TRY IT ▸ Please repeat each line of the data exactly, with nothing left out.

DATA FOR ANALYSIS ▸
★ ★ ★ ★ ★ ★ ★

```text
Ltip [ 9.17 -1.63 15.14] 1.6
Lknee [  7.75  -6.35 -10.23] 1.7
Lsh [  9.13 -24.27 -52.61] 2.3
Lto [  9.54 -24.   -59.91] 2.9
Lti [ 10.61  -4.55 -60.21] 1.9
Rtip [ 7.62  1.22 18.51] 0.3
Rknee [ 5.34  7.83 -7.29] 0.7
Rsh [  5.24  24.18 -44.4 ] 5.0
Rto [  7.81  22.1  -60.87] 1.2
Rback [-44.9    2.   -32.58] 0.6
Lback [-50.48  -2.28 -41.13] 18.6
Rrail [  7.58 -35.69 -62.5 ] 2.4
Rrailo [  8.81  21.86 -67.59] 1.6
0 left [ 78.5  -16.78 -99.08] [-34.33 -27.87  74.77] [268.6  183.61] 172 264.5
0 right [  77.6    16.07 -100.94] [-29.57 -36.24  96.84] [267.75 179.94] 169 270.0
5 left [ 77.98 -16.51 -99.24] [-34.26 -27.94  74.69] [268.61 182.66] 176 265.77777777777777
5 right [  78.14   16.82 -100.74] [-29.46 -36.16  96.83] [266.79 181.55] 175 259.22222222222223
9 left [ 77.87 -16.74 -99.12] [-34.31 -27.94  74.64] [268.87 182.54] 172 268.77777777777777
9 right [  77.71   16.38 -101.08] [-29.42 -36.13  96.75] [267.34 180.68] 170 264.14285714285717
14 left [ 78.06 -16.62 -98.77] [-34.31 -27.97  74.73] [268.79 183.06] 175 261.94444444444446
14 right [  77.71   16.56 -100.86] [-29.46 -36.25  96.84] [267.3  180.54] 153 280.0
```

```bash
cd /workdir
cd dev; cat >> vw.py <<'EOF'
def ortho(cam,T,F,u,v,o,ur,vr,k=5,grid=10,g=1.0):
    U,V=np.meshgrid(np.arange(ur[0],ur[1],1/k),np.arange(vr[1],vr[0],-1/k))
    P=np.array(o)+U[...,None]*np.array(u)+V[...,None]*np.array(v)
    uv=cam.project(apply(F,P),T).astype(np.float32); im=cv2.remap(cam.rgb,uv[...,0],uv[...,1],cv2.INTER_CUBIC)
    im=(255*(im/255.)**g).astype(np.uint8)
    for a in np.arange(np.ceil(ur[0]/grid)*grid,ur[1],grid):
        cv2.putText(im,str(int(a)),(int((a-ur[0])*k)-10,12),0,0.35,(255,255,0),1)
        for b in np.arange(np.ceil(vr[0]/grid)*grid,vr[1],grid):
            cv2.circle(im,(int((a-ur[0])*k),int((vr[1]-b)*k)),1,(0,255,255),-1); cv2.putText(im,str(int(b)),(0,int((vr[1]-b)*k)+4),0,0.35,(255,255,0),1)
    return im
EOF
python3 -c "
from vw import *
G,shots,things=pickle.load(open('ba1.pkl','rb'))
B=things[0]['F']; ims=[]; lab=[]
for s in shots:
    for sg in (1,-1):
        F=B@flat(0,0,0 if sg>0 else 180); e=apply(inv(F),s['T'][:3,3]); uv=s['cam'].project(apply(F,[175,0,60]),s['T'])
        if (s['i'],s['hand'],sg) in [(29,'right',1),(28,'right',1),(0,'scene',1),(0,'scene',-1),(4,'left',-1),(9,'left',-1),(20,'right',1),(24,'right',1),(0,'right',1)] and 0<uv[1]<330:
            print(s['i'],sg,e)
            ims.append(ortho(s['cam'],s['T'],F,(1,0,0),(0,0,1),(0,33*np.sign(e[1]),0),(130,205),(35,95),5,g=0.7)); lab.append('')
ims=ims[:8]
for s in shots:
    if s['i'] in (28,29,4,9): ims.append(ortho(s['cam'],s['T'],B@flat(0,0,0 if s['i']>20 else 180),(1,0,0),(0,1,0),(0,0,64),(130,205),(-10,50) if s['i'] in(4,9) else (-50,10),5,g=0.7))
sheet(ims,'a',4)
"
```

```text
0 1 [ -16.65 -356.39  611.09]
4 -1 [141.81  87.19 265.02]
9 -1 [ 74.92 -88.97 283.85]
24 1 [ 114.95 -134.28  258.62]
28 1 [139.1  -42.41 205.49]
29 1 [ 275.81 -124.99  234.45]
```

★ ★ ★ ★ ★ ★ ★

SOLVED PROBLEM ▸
```text
Ltip [ 9.17 -1.63 15.14] 1.6
Lknee [  7.75  -6.35 -10.23] 1.7
Lsh [  9.13 -24.27 -52.61] 2.3
Lto [  9.54 -24.   -59.91] 2.9
Lti [ 10.61  -4.55 -60.21] 1.9
Rtip [ 7.62  1.22 18.51] 0.3
Rknee [ 5.34  7.83 -7.29] 0.7
Rsh [  5.24  24.18 -44.4 ] 5.0
Rto [  7.81  22.1  -60.87] 1.2
Rback [-44.9    2.   -32.58] 0.6
Lback [-50.48  -2.28 -41.13] 18.6
Rrail [  7.58 -35.69 -62.5 ] 2.4
Rrailo [  8.81  21.86 -67.59] 1.6
0 left [ 78.5  -16.78 -99.08] [-34.33 -27.87  74.77] [268.6  183.61] 172 264.5
0 right [  77.6    16.07 -100.94] [-29.57 -36.24  96.84] [267.75 179.94] 169 270.0
5 left [ 77.98 -16.51 -99.24] [-34.26 -27.94  74.69] [268.61 182.66] 176 265.77777777777777
5 right [  78.14   16.82 -100.74] [-29.46 -36.16  96.83] [266.79 181.55] 175 259.22222222222223
9 left [ 77.87 -16.74 -99.12] [-34.31 -27.94  74.64] [268.87 182.54] 172 268.77777777777777
9 right [  77.71   16.38 -101.08] [-29.42 -36.13  96.75] [267.34 180.68] 170 264.14285714285717
14 left [ 78.06 -16.62 -98.77] [-34.31 -27.97  74.73] [268.79 183.06] 175 261.94444444444446
14 right [  77.71   16.56 -100.86] [-29.46 -36.25  96.84] [267.3  180.54] 153 280.0
```

```bash
cd /workdir
cd dev; cat >> vw.py <<'EOF'
def ortho(cam,T,F,u,v,o,ur,vr,k=5,grid=10,g=1.0):
    U,V=np.meshgrid(np.arange(ur[0],ur[1],1/k),np.arange(vr[1],vr[0],-1/k))
    P=np.array(o)+U[...,None]*np.array(u)+V[...,None]*np.array(v)
    uv=cam.project(apply(F,P),T).astype(np.float32); im=cv2.remap(cam.rgb,uv[...,0],uv[...,1],cv2.INTER_CUBIC)
    im=(255*(im/255.)**g).astype(np.uint8)
    for a in np.arange(np.ceil(ur[0]/grid)*grid,ur[1],grid):
        cv2.putText(im,str(int(a)),(int((a-ur[0])*k)-10,12),0,0.35,(255,255,0),1)
        for b in np.arange(np.ceil(vr[0]/grid)*grid,vr[1],grid):
            cv2.circle(im,(int((a-ur[0])*k),int((vr[1]-b)*k)),1,(0,255,255),-1); cv2.putText(im,str(int(b)),(0,int((vr[1]-b)*k)+4),0,0.35,(255,255,0),1)
    return im
EOF
python3 -c "
from vw import *
G,shots,things=pickle.load(open('ba1.pkl','rb'))
B=things[0]['F']; ims=[]; lab=[]
for s in shots:
    for sg in (1,-1):
        F=B@flat(0,0,0 if sg>0 else 180); e=apply(inv(F),s['T'][:3,3]); uv=s['cam'].project(apply(F,[175,0,60]),s['T'])
        if (s['i'],s['hand'],sg) in [(29,'right',1),(28,'right',1),(0,'scene',1),(0,'scene',-1),(4,'left',-1),(9,'left',-1),(20,'right',1),(24,'right',1),(0,'right',1)] and 0<uv[1]<330:
            print(s['i'],sg,e)
            ims.append(ortho(s['cam'],s['T'],F,(1,0,0),(0,0,1),(0,33*np.sign(e[1]),0),(130,205),(35,95),5,g=0.7)); lab.append('')
ims=ims[:8]
for s in shots:
    if s['i'] in (28,29,4,9): ims.append(ortho(s['cam'],s['T'],B@flat(0,0,0 if s['i']>20 else 180),(1,0,0),(0,1,0),(0,0,64),(130,205),(-10,50) if s['i'] in(4,9) else (-50,10),5,g=0.7))
sheet(ims,'a',4)
"
```

```text
0 1 [ -16.65 -356.39  611.09]
4 -1 [141.81  87.19 265.02]
9 -1 [ 74.92 -88.97 283.85]
24 1 [ 114.95 -134.28  258.62]
28 1 [139.1  -42.41 205.49]
29 1 [ 275.81 -124.99  234.45]
```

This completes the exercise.